The only questions before us are, first, did the district court have jurisdiction of the person of the defendant and of the subject-matter? second, if so, was the jurisdiction subsequently lost by such material departure from the forms and procedure prescribed by law to be observed in such class of causes as to be in excess of its jurisdiction ? third, did the court have the power to impose a sentence of imprisonment ?

That jurisdiction of the person was obtained, is conceded. Whether there was jurisdiction of the subject-matter depends upon whether or not a contempt was charged. This ■must be ascertained solely from an examination of the verified information. Whether an indictment or an information in a criminal case charges an offense, or a complaint in a civil action states a cause of action, must be determined from the face of the initial pleading, and does not depend upon the nature of the plea interposed by the defendant in the former case, or upon his answer in the latter. The same principle is applicable in a contempt proceeding. In other words, if the information charges a contempt, jurisdiction to hear and determine the cause is not divested by a denial of the contempt, though the trial may disclose that a contempt was not committed.
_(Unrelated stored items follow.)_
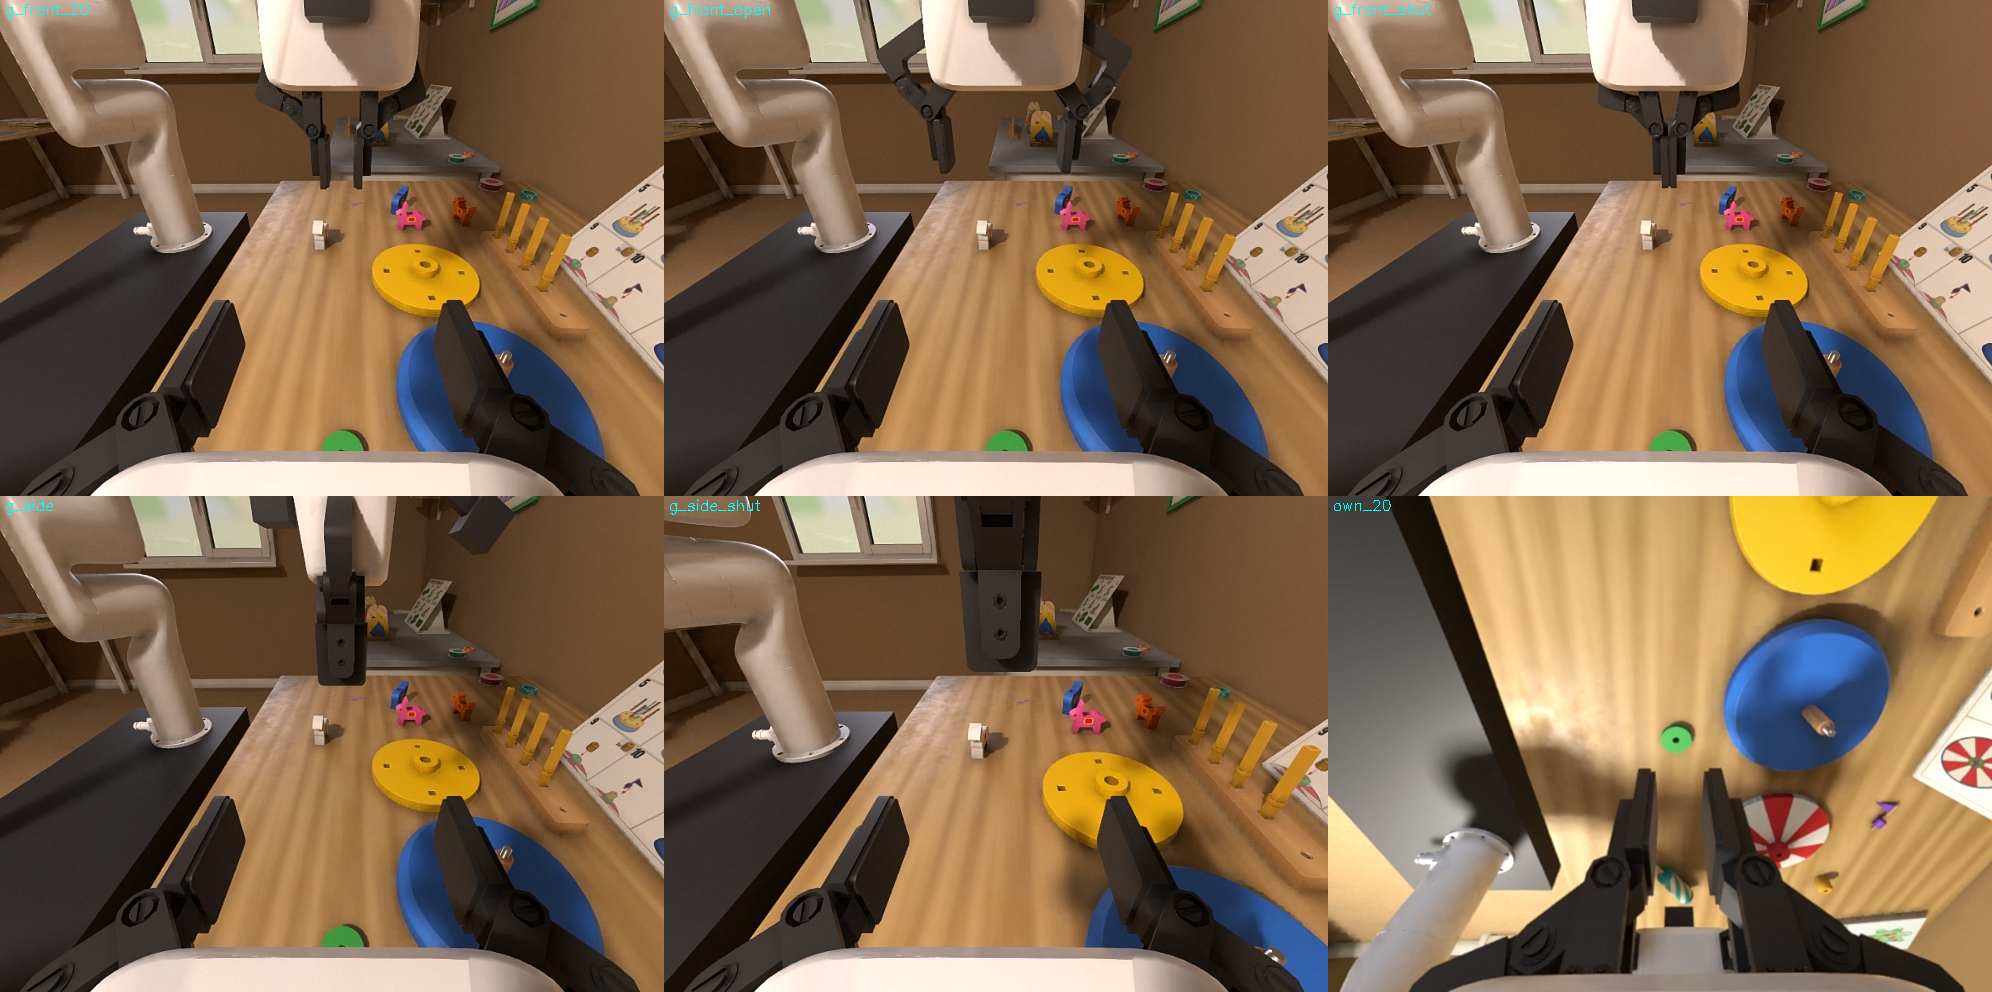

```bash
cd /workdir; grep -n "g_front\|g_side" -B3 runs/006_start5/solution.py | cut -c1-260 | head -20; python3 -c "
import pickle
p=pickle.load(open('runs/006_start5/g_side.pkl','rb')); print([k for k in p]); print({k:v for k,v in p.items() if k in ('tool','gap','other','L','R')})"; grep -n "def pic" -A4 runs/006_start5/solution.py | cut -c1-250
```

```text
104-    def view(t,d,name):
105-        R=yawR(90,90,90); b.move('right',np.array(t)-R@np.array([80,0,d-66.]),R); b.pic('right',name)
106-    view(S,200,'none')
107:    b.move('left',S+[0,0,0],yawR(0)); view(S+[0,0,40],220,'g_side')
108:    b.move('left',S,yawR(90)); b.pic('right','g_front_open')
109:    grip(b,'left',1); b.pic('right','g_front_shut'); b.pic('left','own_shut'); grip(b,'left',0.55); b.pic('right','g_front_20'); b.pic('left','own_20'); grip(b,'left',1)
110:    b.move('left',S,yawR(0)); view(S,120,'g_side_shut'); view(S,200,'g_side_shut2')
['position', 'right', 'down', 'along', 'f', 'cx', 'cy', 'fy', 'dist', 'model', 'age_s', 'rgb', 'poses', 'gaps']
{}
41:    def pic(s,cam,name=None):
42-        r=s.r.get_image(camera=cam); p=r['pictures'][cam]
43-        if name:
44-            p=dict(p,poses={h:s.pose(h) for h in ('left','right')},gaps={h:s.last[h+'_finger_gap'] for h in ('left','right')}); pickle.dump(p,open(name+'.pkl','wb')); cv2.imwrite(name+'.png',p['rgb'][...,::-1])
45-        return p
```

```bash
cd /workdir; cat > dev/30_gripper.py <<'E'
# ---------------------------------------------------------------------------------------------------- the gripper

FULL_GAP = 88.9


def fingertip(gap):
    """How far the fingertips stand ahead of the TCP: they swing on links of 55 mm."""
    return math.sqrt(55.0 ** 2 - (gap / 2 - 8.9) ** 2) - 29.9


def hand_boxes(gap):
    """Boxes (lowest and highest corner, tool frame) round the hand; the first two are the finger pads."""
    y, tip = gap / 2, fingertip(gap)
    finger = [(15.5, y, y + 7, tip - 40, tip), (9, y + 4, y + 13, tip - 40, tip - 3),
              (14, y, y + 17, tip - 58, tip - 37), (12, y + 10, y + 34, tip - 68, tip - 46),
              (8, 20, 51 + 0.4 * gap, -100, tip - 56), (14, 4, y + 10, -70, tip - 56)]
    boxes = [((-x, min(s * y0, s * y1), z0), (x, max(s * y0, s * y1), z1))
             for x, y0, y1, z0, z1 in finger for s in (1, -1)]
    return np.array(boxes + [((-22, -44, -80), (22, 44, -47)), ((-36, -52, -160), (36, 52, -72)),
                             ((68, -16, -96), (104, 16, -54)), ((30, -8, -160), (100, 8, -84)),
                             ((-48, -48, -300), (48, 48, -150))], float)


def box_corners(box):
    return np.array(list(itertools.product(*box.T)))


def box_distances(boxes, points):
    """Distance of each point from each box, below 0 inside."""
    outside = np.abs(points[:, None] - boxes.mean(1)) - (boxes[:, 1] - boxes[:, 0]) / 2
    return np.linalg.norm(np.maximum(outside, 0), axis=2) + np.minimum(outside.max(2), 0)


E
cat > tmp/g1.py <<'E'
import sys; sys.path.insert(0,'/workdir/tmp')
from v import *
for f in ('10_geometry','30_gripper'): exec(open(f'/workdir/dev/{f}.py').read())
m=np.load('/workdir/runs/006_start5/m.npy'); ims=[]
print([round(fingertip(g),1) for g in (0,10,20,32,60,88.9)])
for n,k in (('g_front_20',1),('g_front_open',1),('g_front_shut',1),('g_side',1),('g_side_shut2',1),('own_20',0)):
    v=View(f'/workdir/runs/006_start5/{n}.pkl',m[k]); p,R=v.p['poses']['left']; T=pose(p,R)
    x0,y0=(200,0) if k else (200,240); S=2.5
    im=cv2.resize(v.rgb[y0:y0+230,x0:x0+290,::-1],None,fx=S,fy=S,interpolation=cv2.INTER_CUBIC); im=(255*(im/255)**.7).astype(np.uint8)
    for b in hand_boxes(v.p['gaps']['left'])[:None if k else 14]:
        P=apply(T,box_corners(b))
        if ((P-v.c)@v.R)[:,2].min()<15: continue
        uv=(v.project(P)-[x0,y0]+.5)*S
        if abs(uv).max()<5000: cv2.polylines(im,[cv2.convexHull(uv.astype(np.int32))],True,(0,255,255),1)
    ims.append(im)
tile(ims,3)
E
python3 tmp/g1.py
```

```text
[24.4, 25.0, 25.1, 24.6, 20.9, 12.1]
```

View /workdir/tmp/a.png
As the lower court disregarded all but three of the publications, it is only as to these three upon which defendant was held that any consideration is necessary, and of those only the first and the third will be noticed. They are as follows:

Publication 1: “ Judge Holbrook is still advising with •himself upon the case of Zook v. Rio Grande County. No decision in the ease has been handed down yet.

“ The next judge of the twelfth judicial district of the •state of Colorado will not be a political judge, who will con*420sider the political effect of his decisions before rendering them.”

Publication 3: “ Holbrook is the weakest and most unpopular man the republicans can possibly nominate for district judge. The story of the Empire Canal receivership and Captain Campbell’s loan of $800 should haunt him as long as he lives.”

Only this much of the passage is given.